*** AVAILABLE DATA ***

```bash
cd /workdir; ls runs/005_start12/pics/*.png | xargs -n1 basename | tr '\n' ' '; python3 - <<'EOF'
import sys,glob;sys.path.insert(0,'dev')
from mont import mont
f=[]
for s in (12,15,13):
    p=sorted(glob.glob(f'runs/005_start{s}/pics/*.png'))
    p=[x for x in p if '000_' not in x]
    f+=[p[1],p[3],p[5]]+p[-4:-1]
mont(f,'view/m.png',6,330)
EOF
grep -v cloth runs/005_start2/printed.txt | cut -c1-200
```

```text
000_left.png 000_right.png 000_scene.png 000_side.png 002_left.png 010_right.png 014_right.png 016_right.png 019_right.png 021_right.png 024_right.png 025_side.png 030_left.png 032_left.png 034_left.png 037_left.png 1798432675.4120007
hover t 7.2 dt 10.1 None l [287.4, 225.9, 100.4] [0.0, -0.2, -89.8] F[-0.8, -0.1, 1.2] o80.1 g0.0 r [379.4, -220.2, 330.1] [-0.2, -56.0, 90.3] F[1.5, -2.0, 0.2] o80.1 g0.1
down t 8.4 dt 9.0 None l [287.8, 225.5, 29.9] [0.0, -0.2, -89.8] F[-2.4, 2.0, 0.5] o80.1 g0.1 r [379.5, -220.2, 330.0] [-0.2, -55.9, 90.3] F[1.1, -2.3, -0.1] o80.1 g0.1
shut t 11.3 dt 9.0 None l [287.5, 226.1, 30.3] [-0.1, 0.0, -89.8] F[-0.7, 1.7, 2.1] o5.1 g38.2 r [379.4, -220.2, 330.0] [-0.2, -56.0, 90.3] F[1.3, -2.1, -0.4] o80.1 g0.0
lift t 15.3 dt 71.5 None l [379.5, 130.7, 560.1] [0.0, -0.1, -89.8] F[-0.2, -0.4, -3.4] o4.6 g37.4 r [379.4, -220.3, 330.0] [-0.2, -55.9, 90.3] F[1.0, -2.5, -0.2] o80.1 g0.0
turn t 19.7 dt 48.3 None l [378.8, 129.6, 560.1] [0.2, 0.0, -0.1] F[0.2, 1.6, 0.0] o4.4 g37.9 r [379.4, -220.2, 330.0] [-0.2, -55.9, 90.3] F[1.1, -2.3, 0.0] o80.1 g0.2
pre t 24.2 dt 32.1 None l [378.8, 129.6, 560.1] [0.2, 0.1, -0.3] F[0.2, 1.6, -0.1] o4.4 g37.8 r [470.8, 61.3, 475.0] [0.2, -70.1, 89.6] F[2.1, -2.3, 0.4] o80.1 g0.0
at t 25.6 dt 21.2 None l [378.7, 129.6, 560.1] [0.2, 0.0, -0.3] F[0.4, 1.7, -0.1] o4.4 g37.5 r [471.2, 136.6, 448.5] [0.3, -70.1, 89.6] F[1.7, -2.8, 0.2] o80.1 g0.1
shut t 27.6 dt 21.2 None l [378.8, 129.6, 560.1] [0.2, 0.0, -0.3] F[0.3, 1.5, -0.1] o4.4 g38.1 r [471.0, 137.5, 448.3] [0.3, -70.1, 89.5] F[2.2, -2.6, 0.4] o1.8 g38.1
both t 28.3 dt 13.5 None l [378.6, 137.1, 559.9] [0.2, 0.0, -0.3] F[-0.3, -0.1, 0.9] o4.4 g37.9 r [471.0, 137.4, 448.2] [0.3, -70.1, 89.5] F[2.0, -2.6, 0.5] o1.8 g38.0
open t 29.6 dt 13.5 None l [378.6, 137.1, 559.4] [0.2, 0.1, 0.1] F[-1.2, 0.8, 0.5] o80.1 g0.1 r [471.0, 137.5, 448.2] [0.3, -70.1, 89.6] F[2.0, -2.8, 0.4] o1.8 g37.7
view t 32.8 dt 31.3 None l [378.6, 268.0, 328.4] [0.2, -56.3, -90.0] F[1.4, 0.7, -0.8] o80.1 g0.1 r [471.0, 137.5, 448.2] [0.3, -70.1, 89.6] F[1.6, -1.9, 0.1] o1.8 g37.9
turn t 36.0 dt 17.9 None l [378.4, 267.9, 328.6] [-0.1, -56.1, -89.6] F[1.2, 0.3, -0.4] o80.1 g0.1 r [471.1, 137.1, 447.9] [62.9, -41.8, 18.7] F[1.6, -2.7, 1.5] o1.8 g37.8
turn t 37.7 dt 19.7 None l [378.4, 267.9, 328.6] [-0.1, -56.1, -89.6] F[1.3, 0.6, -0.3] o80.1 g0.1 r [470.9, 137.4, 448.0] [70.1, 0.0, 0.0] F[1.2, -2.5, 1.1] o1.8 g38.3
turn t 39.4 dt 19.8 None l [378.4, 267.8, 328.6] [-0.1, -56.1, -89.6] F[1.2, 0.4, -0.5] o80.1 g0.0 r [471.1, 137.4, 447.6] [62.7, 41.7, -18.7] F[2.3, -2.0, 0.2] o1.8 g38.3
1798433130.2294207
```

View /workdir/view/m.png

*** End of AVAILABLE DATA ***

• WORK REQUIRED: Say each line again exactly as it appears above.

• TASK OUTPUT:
```bash
cd /workdir; ls runs/005_start12/pics/*.png | xargs -n1 basename | tr '\n' ' '; python3 - <<'EOF'
import sys,glob;sys.path.insert(0,'dev')
from mont import mont
f=[]
for s in (12,15,13):
    p=sorted(glob.glob(f'runs/005_start{s}/pics/*.png'))
    p=[x for x in p if '000_' not in x]
    f+=[p[1],p[3],p[5]]+p[-4:-1]
mont(f,'view/m.png',6,330)
EOF
grep -v cloth runs/005_start2/printed.txt | cut -c1-200
```

```text
000_left.png 000_right.png 000_scene.png 000_side.png 002_left.png 010_right.png 014_right.png 016_right.png 019_right.png 021_right.png 024_right.png 025_side.png 030_left.png 032_left.png 034_left.png 037_left.png 1798432675.4120007
hover t 7.2 dt 10.1 None l [287.4, 225.9, 100.4] [0.0, -0.2, -89.8] F[-0.8, -0.1, 1.2] o80.1 g0.0 r [379.4, -220.2, 330.1] [-0.2, -56.0, 90.3] F[1.5, -2.0, 0.2] o80.1 g0.1
down t 8.4 dt 9.0 None l [287.8, 225.5, 29.9] [0.0, -0.2, -89.8] F[-2.4, 2.0, 0.5] o80.1 g0.1 r [379.5, -220.2, 330.0] [-0.2, -55.9, 90.3] F[1.1, -2.3, -0.1] o80.1 g0.1
shut t 11.3 dt 9.0 None l [287.5, 226.1, 30.3] [-0.1, 0.0, -89.8] F[-0.7, 1.7, 2.1] o5.1 g38.2 r [379.4, -220.2, 330.0] [-0.2, -56.0, 90.3] F[1.3, -2.1, -0.4] o80.1 g0.0
lift t 15.3 dt 71.5 None l [379.5, 130.7, 560.1] [0.0, -0.1, -89.8] F[-0.2, -0.4, -3.4] o4.6 g37.4 r [379.4, -220.3, 330.0] [-0.2, -55.9, 90.3] F[1.0, -2.5, -0.2] o80.1 g0.0
turn t 19.7 dt 48.3 None l [378.8, 129.6, 560.1] [0.2, 0.0, -0.1] F[0.2, 1.6, 0.0] o4.4 g37.9 r [379.4, -220.2, 330.0] [-0.2, -55.9, 90.3] F[1.1, -2.3, 0.0] o80.1 g0.2
pre t 24.2 dt 32.1 None l [378.8, 129.6, 560.1] [0.2, 0.1, -0.3] F[0.2, 1.6, -0.1] o4.4 g37.8 r [470.8, 61.3, 475.0] [0.2, -70.1, 89.6] F[2.1, -2.3, 0.4] o80.1 g0.0
at t 25.6 dt 21.2 None l [378.7, 129.6, 560.1] [0.2, 0.0, -0.3] F[0.4, 1.7, -0.1] o4.4 g37.5 r [471.2, 136.6, 448.5] [0.3, -70.1, 89.6] F[1.7, -2.8, 0.2] o80.1 g0.1
shut t 27.6 dt 21.2 None l [378.8, 129.6, 560.1] [0.2, 0.0, -0.3] F[0.3, 1.5, -0.1] o4.4 g38.1 r [471.0, 137.5, 448.3] [0.3, -70.1, 89.5] F[2.2, -2.6, 0.4] o1.8 g38.1
both t 28.3 dt 13.5 None l [378.6, 137.1, 559.9] [0.2, 0.0, -0.3] F[-0.3, -0.1, 0.9] o4.4 g37.9 r [471.0, 137.4, 448.2] [0.3, -70.1, 89.5] F[2.0, -2.6, 0.5] o1.8 g38.0
open t 29.6 dt 13.5 None l [378.6, 137.1, 559.4] [0.2, 0.1, 0.1] F[-1.2, 0.8, 0.5] o80.1 g0.1 r [471.0, 137.5, 448.2] [0.3, -70.1, 89.6] F[2.0, -2.8, 0.4] o1.8 g37.7
view t 32.8 dt 31.3 None l [378.6, 268.0, 328.4] [0.2, -56.3, -90.0] F[1.4, 0.7, -0.8] o80.1 g0.1 r [471.0, 137.5, 448.2] [0.3, -70.1, 89.6] F[1.6, -1.9, 0.1] o1.8 g37.9
turn t 36.0 dt 17.9 None l [378.4, 267.9, 328.6] [-0.1, -56.1, -89.6] F[1.2, 0.3, -0.4] o80.1 g0.1 r [471.1, 137.1, 447.9] [62.9, -41.8, 18.7] F[1.6, -2.7, 1.5] o1.8 g37.8
turn t 37.7 dt 19.7 None l [378.4, 267.9, 328.6] [-0.1, -56.1, -89.6] F[1.3, 0.6, -0.3] o80.1 g0.1 r [470.9, 137.4, 448.0] [70.1, 0.0, 0.0] F[1.2, -2.5, 1.1] o1.8 g38.3
turn t 39.4 dt 19.8 None l [378.4, 267.8, 328.6] [-0.1, -56.1, -89.6] F[1.2, 0.4, -0.5] o80.1 g0.0 r [471.1, 137.4, 447.6] [62.7, 41.7, -18.7] F[2.3, -2.0, 0.2] o1.8 g38.3
1798433130.2294207
```

View /workdir/view/m.png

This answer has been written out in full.